All the while, the report said, people were fighting along the street so police dispersed the crowd with rounds from a pepper ball gun. Angry members of the crowd threw bottles and drinks at police, who heard them yell, “[expletive] the police. You’re not tough, it’s New Year’s, stop harassing us.”

City police called for help from surrounding towns and officers responded from the Connecticut State Police, Portland, Cromwell and Rocky Hill police departments, the report said.

An elderly couple was taken from the crowd and brought to safety, according to police.

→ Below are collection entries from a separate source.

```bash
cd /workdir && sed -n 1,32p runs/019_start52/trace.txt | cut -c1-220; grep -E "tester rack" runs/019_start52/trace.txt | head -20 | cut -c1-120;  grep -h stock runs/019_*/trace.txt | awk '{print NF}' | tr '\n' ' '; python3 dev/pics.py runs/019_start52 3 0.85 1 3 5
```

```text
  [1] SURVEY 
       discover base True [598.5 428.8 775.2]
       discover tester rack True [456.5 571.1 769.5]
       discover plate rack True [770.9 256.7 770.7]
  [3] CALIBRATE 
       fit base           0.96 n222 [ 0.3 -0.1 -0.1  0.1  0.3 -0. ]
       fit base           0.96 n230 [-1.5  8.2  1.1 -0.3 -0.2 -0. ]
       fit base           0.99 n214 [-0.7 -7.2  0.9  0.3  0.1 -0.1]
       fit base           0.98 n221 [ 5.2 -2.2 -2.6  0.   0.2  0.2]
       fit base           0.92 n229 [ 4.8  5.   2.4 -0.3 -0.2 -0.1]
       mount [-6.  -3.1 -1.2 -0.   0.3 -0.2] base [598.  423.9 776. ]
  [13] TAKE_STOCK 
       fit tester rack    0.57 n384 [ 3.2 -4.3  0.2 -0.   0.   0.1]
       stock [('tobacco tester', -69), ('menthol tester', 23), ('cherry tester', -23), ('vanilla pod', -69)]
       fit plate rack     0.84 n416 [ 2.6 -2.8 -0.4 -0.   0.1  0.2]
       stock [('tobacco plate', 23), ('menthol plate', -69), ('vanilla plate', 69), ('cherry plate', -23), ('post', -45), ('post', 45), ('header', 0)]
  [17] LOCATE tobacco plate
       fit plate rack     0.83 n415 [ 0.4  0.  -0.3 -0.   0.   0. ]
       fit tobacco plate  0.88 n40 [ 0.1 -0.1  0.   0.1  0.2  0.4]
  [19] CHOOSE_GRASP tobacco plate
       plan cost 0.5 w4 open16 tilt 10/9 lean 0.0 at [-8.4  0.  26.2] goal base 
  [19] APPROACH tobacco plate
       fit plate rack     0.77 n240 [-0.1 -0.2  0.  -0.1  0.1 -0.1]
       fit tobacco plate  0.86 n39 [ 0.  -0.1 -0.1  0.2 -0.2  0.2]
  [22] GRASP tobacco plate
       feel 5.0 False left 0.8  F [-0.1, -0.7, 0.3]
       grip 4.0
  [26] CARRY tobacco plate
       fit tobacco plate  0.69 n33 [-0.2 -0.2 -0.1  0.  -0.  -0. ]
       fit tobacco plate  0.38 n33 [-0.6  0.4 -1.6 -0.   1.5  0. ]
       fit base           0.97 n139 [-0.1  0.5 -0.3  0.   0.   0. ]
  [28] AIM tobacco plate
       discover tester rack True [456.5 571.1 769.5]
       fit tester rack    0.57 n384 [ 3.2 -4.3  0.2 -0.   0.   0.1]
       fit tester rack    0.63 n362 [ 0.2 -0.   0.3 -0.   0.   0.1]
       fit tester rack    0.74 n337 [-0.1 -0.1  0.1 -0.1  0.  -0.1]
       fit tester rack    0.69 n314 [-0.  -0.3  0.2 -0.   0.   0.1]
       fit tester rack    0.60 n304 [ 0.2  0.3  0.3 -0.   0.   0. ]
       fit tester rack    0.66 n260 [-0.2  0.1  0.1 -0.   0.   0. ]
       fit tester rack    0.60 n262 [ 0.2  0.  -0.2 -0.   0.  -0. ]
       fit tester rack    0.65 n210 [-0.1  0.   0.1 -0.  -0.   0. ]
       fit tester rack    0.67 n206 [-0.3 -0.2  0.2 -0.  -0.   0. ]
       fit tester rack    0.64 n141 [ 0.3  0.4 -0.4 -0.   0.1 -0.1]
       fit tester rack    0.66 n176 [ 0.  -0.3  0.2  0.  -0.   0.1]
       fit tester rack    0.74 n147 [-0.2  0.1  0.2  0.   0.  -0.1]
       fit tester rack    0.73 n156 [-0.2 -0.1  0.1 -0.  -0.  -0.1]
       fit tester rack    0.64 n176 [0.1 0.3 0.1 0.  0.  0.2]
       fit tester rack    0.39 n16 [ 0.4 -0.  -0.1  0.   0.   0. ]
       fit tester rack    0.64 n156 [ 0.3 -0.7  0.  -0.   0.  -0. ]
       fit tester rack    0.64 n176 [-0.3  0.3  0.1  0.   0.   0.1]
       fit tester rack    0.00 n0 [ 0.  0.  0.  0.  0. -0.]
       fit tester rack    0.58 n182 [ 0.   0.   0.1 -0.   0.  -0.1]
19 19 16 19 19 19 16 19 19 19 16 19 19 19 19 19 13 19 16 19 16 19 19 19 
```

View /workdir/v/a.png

Officers found a pair of brass knuckles on the ground where Smith had been handcuffed. At headquarters, the report said, Smith was crying, and asking them to let him go on a promise to appear because he hadn’t been arrested before. Police say he was respectful and cooperative.

Smith gave them a false name, address and date of birth, police said. While police were waiting for a friend to bring Smith’s identification to headquarters, he said, “I admit, I punched that guy in the face but that is because he was trying to dance with my girl in the club … I’m a man, at least I owned up to it,” the report said.

He then signed all the forms with a fake name, police said, and officers took him to the lobby.

Officers received a call from state police saying Smith’s fingerprints came back as being those of a Meriden man with an outstanding warrant, which Smith denied. Police brought him back toward the elevator to a jail cell and Smith bolted out the front door, the report said. Officers chased him on foot down Main Street to Court Street as he scaled a fence at the rear of Mezzo Grille.

A canine was called in and located Smith in the alleyway between Capitol Liquor “wedged between a wooden fence and a concrete wall” behind the padlocked gate of the MAT bus terminal off Main Street.

The report said officers used bolt cutters to cut the gate and had to break the wooden fence to free Smith from the narrow space.

He was charged with interfering with an officer, breach of peace, escape from custody, criminal impersonation and second-degree forgery. He was held on a $75,000 cash or non-surety bond with a Jan. 19 court date in Middletown.

“Smith seemed to think the whole ordeal was a joke as he laughed his way through the process,” the report stated.

He told officers his address was on Wayflower Street in New Haven, but later said it was his aunt’s home and he doesn’t have a “real address.”